If you want to preserve your right to sue Bank of America independently over this matter, you must formally exclude yourself from the settlement before July 7, 2026. Instructions for doing so should be included in any notice you received or on the settlement website. Keep in mind that opting out means you will not receive any payment from the class settlement.

When will payments actually arrive?

After the final approval hearing on August 21, 2026, assuming the court grants approval, payment distribution typically begins within 30 to 90 days. Most class action payments arrive as checks by mail or in some cases as direct deposits depending on your account status.

Quick Reference Summary

DetailInformation
Settlement Amount$2.25 million
Who Filed the LawsuitBank of America customers charged double fees
ATM Locations CoveredFCTI-owned ATMs inside 7-Eleven stores
Eligible Transaction PeriodMay 1, 2018 to November 16, 2021
Current BofA CustomersAutomatic payment, no action needed
Former BofA CustomersMust file claim by July 29, 2026
Opt-Out / Objection DeadlineJuly 7, 2026
Final Approval HearingAugust 21, 2026
Payout AmountProportional share of net fund

Final Thoughts

The Bank of America and 7-Eleven ATM settlement is a concrete reminder of something worth remembering every time you interact with any financial institution: your account agreement is a contract, and you have rights under it. When those rights are violated, even in small ways, legal remedies exist.

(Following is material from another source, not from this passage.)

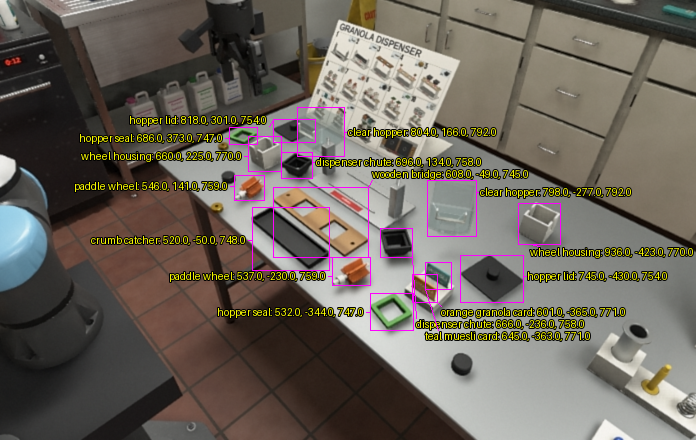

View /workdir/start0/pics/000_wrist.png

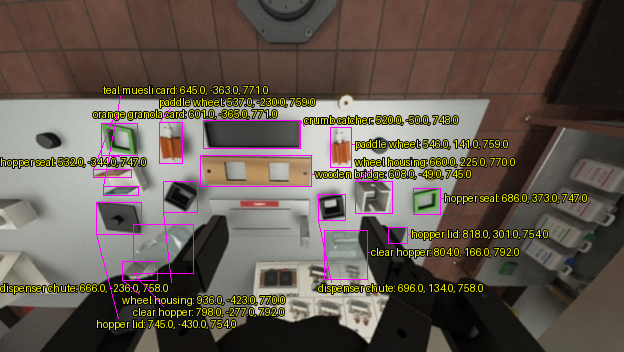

If you used Bank of America and visited a 7-Eleven ATM between May 2018 and November 2021, take five minutes today to determine whether you qualify. Check your old bank statements, visit the settlement website, and if you are a former customer, file your claim before the deadline arrives.

The window to act is open right now. Do not miss it.

Disclaimer: This article is for informational purposes only and does not constitute legal or financial advice. All deadline dates and settlement details are based on publicly available information as of May 2026. Visit the official settlement website or consult a qualified attorney for guidance specific to your situation.